Clairement, il s'est produit une promotion territoriale et thématique de nordique. Grouper les sens b) et c) fait apparaître tout le Québec comme espace nordique.

Nordicité

Ce néologisme, provignement de nordique, fait référence à l'état du vivre dans les contrées à neige hivernante. Déjà, en l969, Le Monde de Paris l'emploie. En anglais nord-américain, la lettre d de nordic permet l'apparition de nordicity, mot plus accessible et plus extensif que le northernness britannique.

Dès son origine, le concept est disponible dans trois champs complémentaires. Les deux premiers, consacrés à la caractérisation du territoire, sont dénommés nordicité des lieux et nordicité zonale; le troisième créneau exprime des états psychologiques et répond ainsi à la nordicité mentale. S'ajoutent d'autres domaines : deux s'intéressent à des états chronologiques, la nordicité saisonnière et la nordicité séculaire.
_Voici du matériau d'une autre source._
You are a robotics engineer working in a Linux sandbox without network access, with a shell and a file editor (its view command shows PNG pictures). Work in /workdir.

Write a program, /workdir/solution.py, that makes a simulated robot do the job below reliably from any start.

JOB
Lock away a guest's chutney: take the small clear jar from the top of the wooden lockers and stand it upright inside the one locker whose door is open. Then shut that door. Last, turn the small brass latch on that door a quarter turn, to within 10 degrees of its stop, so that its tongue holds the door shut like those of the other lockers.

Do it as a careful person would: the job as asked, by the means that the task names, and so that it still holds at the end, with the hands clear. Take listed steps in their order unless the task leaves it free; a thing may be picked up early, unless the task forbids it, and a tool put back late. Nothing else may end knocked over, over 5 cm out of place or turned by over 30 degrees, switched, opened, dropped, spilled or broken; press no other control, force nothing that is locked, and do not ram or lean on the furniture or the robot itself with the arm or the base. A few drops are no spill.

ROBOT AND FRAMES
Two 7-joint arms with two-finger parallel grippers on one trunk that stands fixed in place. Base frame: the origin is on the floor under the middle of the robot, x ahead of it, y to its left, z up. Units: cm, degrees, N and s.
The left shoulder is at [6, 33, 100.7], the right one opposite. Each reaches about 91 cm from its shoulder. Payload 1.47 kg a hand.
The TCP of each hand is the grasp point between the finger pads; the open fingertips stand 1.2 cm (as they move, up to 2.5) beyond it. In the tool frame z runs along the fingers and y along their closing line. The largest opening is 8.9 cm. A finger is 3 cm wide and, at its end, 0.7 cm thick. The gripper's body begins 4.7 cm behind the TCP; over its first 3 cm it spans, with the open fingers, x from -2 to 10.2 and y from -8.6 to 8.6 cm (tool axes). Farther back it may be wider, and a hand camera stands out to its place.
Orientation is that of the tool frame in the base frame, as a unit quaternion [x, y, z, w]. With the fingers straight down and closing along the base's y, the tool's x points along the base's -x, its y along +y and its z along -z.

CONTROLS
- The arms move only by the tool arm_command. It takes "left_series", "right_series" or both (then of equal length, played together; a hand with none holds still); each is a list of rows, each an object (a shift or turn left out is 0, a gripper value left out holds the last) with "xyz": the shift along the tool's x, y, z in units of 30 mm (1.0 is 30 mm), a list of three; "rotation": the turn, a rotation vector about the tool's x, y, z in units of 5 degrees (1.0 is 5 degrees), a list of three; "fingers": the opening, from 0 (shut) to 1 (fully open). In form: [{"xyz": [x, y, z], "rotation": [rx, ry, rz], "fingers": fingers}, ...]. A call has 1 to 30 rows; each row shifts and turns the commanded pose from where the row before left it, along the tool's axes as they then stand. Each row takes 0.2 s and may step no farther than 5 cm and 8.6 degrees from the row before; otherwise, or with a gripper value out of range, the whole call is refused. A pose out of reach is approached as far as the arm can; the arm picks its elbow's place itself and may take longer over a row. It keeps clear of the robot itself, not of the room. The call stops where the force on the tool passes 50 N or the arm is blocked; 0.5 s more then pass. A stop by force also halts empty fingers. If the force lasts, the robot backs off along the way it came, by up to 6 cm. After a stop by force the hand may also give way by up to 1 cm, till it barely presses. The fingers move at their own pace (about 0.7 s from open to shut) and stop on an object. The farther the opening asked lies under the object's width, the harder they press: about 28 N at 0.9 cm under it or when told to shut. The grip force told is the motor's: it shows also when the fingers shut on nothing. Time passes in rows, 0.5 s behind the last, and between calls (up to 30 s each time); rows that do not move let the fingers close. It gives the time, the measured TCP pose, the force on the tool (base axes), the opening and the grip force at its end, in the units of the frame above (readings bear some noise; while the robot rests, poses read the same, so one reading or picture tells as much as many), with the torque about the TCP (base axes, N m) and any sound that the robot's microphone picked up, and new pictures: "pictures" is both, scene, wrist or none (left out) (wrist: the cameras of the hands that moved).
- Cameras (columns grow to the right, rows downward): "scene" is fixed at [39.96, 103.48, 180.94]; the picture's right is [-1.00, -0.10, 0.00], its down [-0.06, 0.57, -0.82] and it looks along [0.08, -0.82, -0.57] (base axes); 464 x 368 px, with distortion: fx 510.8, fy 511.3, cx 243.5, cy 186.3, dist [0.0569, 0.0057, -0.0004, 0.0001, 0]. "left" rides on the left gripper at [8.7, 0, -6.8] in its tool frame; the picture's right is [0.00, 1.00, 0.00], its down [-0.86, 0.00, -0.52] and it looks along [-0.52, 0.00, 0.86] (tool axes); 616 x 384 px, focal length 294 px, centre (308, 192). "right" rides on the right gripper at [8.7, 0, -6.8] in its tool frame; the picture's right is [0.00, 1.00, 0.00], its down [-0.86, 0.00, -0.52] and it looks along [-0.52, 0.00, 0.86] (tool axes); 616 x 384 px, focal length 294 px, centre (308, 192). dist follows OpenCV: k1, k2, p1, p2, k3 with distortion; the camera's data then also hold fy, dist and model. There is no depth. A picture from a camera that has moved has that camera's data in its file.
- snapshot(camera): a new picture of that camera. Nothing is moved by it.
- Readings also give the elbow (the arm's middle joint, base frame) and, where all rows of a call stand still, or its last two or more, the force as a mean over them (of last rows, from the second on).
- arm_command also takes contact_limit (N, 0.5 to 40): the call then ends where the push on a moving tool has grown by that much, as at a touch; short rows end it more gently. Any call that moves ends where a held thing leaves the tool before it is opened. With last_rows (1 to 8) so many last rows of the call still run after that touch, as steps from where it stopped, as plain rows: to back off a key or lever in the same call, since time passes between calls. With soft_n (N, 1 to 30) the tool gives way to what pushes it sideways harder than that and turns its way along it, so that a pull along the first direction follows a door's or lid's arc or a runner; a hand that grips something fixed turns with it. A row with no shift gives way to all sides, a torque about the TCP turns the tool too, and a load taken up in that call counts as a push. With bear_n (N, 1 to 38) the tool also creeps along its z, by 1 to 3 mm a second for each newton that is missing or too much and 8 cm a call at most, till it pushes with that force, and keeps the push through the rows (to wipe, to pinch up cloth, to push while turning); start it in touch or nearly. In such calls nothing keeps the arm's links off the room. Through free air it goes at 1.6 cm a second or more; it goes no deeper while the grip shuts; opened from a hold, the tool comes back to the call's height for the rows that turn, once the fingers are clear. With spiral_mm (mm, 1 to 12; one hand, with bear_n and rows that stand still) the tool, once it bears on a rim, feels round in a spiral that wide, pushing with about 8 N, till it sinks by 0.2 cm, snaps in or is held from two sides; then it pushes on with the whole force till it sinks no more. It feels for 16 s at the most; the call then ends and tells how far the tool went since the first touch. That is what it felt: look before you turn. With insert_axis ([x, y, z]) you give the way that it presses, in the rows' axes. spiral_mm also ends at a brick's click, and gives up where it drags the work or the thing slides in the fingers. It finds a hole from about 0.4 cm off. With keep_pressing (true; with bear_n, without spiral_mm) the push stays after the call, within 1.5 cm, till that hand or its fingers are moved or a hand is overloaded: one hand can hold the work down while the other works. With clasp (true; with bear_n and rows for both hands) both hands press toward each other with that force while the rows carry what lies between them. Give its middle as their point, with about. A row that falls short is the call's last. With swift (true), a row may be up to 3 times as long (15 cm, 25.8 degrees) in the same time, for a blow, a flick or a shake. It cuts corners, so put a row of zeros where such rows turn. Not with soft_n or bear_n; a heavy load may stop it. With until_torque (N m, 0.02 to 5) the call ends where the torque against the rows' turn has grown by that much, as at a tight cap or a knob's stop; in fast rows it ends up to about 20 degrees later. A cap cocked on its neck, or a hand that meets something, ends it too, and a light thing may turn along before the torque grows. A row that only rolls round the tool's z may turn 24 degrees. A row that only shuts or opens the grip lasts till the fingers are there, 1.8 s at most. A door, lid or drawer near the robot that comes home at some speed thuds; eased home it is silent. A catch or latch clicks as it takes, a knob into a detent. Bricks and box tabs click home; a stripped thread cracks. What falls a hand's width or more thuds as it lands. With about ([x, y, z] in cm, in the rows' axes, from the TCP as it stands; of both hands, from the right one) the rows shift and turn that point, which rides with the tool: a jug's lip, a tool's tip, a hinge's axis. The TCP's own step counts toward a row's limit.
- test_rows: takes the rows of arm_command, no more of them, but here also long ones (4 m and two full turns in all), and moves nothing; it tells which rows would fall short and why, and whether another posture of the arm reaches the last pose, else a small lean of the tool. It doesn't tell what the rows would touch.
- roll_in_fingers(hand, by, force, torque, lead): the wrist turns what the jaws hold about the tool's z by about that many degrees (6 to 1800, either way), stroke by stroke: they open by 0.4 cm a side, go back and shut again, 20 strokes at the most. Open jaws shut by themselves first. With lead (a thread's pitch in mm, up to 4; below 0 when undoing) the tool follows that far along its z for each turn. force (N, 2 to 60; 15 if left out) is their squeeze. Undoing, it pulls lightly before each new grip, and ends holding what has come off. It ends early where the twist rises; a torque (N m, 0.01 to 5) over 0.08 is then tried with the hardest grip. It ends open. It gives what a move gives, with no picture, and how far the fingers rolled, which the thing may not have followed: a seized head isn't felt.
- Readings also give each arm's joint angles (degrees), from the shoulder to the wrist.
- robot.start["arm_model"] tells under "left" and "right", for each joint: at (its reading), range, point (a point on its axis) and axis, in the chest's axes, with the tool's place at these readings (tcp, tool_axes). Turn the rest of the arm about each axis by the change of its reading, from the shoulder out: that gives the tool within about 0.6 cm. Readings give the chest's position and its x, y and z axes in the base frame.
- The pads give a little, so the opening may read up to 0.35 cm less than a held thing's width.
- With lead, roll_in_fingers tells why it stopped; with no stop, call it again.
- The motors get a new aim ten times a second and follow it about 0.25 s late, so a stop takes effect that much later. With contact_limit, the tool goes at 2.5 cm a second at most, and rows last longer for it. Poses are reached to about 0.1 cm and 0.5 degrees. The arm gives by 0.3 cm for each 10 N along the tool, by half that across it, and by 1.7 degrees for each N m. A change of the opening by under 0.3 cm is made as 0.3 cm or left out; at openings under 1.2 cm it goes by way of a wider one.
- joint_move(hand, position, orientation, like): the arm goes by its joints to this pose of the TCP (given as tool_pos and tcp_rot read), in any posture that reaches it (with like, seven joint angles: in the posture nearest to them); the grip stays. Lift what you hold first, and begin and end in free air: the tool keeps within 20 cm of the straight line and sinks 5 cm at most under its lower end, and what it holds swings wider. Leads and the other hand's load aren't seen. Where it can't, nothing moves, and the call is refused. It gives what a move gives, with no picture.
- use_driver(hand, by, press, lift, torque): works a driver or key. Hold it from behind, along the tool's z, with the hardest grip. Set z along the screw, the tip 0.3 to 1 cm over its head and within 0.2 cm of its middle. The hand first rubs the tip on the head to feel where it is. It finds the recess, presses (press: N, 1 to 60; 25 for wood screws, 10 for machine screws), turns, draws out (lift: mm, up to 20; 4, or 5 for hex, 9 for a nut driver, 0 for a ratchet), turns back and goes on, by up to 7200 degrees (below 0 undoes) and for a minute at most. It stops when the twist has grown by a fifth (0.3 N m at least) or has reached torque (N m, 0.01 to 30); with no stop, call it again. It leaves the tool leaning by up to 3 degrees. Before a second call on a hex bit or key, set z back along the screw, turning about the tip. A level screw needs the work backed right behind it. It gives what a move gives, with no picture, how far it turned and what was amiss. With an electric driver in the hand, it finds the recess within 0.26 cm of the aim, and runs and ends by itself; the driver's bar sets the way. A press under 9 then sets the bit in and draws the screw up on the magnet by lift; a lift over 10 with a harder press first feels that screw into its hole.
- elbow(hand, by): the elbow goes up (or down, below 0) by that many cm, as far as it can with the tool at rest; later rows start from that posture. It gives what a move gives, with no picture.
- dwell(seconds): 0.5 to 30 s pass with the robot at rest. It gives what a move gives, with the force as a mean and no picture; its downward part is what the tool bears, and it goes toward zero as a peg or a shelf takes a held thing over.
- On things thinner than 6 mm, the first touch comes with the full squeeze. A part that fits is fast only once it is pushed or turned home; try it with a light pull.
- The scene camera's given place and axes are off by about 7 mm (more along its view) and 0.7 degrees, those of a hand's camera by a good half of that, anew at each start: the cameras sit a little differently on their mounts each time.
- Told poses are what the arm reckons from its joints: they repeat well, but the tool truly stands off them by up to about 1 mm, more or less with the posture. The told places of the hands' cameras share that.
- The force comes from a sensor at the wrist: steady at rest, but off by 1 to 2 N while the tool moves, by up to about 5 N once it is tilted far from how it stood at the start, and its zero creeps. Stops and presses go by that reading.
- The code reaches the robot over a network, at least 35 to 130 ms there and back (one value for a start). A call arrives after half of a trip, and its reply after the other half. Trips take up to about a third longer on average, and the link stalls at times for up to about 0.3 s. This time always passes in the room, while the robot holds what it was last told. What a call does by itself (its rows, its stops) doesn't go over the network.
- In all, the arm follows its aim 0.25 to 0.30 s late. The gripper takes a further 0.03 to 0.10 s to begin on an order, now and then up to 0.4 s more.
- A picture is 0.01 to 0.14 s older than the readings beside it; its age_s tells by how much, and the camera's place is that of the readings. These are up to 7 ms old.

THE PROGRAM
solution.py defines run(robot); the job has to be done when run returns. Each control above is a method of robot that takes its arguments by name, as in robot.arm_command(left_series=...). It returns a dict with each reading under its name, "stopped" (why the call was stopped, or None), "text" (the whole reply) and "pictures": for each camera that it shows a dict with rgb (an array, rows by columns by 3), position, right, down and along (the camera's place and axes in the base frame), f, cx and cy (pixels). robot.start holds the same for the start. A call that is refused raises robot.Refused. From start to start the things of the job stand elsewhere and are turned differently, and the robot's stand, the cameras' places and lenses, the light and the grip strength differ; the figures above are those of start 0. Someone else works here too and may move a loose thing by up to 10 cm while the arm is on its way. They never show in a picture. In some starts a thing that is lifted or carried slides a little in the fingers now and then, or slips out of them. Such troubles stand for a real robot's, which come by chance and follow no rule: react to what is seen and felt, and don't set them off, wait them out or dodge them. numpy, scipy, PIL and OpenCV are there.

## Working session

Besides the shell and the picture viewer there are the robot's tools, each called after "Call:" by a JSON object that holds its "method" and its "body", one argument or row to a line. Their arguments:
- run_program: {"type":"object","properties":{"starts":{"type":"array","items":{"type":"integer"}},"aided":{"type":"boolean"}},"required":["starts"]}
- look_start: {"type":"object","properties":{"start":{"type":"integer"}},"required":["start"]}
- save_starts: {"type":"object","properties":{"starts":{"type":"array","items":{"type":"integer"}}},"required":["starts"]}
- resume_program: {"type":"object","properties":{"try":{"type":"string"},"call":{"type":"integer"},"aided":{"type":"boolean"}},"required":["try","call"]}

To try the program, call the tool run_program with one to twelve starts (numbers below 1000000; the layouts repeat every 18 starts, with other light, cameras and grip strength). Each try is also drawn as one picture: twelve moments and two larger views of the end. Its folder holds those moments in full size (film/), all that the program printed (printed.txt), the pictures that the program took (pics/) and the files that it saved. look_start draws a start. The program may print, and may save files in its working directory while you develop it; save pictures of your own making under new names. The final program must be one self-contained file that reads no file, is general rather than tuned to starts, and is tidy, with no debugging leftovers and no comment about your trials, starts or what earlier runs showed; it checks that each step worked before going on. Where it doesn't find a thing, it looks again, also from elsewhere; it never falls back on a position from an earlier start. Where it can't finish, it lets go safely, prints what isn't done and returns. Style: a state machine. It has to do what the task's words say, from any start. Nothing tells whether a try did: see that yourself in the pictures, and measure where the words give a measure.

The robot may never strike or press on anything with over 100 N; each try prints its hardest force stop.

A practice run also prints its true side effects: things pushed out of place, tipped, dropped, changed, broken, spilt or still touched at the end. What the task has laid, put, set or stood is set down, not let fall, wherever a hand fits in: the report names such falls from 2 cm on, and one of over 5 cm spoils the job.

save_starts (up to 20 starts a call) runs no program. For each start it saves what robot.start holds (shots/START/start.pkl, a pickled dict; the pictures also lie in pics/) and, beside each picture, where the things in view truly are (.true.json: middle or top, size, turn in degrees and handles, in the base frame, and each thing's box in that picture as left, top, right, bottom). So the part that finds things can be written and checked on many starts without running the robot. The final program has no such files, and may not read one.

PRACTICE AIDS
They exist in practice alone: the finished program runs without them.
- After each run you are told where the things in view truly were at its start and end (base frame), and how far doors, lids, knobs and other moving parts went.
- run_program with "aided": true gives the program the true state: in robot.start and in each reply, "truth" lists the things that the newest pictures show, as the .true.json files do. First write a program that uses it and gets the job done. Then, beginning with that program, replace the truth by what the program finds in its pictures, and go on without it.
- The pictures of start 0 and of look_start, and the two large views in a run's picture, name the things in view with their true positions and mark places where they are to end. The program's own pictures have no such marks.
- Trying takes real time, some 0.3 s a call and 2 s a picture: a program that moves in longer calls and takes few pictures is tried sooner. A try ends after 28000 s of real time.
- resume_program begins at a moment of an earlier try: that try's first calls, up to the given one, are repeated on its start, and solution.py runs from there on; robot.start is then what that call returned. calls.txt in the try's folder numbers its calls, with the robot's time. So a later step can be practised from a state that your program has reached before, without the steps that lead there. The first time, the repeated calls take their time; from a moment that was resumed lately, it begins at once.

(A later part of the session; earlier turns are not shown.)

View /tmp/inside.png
Enfin, la nordicité orographique considère l'accentuation ponctuelle que l'altitude impose à l'état de Nord, comme l'indique l'exemple des Laurentides. La géographie globale est utile dans l'appréhension de ces six nordicités thématiques (voir les articles plus loin).

Au cours des années 1980, l'entrée de nordicité dans les outils de la langue courante (Grand Robert et Petit Larousse) a favorisé la diffusion du mot. Des locuteurs l'emploient pour décrire des situations nettement polaires ou seulement hiverniennes. L'entité pénètre dans les langages du sport, du vêtement, de la littérature, du journalisme, du tourisme, du transport, de la construction et du commerce; il apparaît dans les mots croisés, la caricature et la vidéophonie. Le tronc même de nordicité se retrouve dans un corpus de plus de 160 expressions dont la liste est fournie dans une note. Récemment, le Canadian Oxford accueille l'anglonyme nordicity comme « canadianism ». En 1999 se déroule un premier Sommet mondial de la Nordicité . Et les usagers continuent à apprivoiser le mot.

Les traits distinctifs du nyme hiver

L'expression pourrait induire en erreur, car les référents se rapportent non à tous ceux du phénomène hivernien, mais seulement à ceux que le lexicologue retient généralement pour bâtir sa définition. Or, il n'existe pas d'équivalence automatique entre ces deux groupes de caractères; le nombre total de critères spécifiant le fait de l'hiver peut atteindre la quinzaine, mais seulement cinq d'entre eux se retrouvent usuellement dans la pensée des articles propres d'hiver et d'hiverner.

La neige

Des relevés perceptuels font de ce matériau le facteur dominant de l'hiver. Mais la notion comporte une grande ambiguïté, car il peut s'agir des chutes qui occupent une faible proportion de la période froide ou du manteau qui, lui, persiste au sol durant des mois. Dans les définitions, les dimensions accumulatrice et horizontale du tapis résiduel l'emportent de beaucoup sur les dimensions temporaire et verticale des précipitations solides.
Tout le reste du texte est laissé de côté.